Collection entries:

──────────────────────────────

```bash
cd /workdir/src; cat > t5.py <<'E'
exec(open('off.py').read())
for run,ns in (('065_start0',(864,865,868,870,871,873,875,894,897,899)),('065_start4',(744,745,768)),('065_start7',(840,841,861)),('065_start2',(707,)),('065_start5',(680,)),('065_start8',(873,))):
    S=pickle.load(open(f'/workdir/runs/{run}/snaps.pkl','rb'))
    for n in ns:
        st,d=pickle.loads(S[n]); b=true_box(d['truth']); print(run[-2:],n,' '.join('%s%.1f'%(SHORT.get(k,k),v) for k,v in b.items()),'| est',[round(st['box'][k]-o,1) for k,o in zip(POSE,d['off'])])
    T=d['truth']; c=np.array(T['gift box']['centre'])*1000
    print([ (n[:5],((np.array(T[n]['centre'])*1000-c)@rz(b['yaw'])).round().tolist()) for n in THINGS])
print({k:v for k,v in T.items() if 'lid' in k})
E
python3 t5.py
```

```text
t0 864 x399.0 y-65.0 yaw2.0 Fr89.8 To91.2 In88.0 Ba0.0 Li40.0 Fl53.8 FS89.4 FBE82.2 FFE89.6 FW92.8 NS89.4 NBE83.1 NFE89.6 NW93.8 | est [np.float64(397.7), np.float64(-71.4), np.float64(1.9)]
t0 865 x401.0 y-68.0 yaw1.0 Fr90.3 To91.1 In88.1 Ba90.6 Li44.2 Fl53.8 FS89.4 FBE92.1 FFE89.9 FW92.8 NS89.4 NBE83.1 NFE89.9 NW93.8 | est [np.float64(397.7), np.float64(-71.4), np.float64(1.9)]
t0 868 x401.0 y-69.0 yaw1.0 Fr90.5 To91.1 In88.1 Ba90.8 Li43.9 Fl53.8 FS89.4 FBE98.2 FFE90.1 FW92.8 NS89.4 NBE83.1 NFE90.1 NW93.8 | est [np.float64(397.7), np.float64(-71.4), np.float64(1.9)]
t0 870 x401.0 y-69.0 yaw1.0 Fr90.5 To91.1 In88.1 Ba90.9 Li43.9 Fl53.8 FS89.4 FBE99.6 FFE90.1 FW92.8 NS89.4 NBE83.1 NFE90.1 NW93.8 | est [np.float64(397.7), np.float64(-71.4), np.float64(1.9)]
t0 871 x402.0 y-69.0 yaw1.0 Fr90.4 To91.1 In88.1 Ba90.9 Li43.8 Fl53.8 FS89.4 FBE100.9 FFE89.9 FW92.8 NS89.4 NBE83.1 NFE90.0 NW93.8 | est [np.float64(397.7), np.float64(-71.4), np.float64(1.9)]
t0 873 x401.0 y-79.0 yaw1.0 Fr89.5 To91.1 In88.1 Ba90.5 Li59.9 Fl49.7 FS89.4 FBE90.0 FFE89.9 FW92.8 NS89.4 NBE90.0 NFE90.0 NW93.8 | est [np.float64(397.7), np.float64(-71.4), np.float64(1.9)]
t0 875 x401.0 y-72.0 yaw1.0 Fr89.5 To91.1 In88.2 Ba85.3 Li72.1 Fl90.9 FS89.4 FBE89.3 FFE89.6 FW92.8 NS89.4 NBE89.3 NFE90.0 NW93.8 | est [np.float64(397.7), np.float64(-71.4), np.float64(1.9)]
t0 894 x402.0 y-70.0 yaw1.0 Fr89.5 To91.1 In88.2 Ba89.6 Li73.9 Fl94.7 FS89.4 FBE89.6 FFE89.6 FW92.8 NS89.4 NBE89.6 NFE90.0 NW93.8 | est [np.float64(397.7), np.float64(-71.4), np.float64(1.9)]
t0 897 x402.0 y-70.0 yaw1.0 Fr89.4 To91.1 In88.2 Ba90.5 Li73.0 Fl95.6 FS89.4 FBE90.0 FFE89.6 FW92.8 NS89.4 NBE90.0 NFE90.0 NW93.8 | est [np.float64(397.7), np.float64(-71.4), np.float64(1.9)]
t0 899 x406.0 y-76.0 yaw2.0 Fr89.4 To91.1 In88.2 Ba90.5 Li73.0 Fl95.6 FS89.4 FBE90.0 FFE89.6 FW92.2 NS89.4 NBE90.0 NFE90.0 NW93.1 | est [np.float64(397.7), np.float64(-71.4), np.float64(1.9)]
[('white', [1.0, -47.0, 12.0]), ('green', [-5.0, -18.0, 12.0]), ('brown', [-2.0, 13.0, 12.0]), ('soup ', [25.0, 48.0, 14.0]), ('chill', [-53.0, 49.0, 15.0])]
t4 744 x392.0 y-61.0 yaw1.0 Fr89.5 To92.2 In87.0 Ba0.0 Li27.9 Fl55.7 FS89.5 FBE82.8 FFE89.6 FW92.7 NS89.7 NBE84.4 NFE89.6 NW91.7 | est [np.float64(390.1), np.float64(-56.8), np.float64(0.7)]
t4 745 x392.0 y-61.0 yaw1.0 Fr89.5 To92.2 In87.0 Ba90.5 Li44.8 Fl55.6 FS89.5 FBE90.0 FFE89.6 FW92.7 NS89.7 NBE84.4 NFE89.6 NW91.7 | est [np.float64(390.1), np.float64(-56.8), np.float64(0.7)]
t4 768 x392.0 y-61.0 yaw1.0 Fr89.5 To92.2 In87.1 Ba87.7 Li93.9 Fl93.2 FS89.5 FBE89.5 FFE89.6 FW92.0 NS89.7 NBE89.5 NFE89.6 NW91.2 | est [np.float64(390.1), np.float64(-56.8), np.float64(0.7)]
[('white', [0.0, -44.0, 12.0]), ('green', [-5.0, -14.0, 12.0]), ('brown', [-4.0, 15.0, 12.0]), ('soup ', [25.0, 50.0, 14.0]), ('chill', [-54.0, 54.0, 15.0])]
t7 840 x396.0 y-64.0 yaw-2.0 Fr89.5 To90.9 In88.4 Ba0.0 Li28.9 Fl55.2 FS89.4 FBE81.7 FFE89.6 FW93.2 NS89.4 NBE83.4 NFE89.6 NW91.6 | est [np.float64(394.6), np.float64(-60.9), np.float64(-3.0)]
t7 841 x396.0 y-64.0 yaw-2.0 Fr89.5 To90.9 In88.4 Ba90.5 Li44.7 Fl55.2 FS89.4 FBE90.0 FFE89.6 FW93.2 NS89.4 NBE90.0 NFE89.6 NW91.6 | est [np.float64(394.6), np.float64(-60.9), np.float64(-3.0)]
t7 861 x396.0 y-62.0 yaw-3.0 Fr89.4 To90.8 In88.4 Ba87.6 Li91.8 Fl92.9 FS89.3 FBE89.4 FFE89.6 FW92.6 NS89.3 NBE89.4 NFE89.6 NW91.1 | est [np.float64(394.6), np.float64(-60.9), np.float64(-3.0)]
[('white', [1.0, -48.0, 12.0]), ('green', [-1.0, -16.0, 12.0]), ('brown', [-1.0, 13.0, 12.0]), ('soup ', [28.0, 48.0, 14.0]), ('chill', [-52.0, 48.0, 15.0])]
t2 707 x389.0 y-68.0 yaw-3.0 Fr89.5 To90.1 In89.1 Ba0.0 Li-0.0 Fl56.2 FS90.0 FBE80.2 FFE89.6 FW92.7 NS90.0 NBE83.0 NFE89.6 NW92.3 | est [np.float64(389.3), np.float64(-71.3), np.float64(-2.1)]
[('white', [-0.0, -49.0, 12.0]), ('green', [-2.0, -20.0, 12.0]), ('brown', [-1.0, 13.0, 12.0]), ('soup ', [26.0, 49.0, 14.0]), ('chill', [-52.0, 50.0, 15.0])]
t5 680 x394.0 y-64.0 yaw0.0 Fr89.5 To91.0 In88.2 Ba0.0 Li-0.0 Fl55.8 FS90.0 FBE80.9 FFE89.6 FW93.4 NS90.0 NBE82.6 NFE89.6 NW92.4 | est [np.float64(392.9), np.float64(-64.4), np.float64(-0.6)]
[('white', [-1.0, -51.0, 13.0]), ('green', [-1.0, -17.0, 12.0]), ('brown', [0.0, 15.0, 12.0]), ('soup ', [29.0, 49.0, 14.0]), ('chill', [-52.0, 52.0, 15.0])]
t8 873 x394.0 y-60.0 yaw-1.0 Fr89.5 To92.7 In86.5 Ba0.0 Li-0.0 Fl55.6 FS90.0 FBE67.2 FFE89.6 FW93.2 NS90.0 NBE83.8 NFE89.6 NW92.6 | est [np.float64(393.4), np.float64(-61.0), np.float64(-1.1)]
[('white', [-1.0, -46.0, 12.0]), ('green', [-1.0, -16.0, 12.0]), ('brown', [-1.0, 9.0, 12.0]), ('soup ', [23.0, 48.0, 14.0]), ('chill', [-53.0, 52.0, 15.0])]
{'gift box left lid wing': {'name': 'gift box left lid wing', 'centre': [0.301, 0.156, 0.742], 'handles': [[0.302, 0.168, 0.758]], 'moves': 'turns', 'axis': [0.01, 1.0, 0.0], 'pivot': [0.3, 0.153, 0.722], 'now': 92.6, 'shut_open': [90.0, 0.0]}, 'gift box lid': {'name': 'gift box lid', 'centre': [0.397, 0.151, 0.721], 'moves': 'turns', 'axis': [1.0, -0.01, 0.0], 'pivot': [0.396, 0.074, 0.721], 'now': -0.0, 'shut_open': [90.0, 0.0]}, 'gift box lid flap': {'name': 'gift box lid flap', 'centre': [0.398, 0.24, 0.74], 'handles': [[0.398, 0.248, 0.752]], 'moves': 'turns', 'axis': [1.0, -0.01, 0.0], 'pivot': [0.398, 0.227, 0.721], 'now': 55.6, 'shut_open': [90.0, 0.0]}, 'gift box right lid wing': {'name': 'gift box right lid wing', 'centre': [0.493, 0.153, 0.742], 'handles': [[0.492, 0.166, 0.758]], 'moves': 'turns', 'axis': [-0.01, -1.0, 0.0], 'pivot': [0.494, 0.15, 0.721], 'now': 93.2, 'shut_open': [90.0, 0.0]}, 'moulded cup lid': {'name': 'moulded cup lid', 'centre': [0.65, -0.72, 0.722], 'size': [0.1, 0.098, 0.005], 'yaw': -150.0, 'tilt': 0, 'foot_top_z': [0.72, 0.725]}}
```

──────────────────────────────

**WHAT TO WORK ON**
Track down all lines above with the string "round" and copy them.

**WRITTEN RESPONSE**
        st,d=pickle.loads(S[n]); b=true_box(d['truth']); print(run[-2:],n,' '.join('%s%.1f'%(SHORT.get(k,k),v) for k,v in b.items()),'| est',[round(st['box'][k]-o,1) for k,o in zip(POSE,d['off'])])
    print([ (n[:5],((np.array(T[n]['centre'])*1000-c)@rz(b['yaw'])).round().tolist()) for n in THINGS])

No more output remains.